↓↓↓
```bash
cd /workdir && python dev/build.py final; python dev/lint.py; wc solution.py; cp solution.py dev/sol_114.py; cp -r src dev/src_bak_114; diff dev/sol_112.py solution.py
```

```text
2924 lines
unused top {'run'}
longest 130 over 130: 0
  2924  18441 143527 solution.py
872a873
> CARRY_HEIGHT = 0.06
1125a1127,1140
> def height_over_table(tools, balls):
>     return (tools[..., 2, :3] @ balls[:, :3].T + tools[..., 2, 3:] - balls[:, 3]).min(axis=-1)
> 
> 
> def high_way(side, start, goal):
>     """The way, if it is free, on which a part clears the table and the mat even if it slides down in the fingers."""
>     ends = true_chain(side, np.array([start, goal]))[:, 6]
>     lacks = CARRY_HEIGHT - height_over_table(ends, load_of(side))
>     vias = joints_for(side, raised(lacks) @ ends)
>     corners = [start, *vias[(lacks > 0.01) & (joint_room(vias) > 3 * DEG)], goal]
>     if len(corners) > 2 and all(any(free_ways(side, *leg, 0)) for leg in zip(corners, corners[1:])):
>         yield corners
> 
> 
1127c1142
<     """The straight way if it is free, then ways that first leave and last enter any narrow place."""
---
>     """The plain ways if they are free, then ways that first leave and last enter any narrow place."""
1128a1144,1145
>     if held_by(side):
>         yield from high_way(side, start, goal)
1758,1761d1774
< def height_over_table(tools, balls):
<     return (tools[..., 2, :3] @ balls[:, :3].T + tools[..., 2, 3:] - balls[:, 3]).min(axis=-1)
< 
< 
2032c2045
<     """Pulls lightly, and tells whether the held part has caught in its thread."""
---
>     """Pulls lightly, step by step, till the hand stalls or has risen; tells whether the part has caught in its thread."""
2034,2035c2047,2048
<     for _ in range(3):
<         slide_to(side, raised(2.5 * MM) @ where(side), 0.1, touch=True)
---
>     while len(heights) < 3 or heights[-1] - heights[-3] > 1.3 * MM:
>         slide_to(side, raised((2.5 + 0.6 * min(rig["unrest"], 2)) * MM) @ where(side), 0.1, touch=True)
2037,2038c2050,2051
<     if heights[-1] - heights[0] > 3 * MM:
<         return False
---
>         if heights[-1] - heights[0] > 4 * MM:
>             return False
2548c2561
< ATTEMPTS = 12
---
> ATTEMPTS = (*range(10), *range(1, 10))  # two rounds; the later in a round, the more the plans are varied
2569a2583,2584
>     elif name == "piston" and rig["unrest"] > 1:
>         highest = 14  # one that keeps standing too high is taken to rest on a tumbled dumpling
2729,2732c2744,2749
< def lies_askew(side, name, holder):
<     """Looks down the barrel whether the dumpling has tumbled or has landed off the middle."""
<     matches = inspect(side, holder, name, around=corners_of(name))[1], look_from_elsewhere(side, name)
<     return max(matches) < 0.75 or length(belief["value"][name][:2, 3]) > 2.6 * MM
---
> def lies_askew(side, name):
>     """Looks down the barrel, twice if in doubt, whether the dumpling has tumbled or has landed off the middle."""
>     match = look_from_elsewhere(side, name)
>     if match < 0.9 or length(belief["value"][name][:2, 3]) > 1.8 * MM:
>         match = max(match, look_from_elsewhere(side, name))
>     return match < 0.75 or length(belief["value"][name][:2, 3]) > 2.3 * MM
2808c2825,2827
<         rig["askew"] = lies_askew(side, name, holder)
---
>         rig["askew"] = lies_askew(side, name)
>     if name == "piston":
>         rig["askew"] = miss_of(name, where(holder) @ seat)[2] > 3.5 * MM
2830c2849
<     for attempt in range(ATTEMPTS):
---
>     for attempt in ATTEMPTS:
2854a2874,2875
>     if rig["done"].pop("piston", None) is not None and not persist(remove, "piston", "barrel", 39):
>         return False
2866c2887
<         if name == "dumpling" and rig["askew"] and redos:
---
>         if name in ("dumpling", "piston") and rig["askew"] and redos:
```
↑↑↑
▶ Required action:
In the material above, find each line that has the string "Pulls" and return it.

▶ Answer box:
<     """Pulls lightly, and tells whether the held part has caught in its thread."""
>     """Pulls lightly, step by step, till the hand stalls or has risen; tells whether the part has caught in its thread."""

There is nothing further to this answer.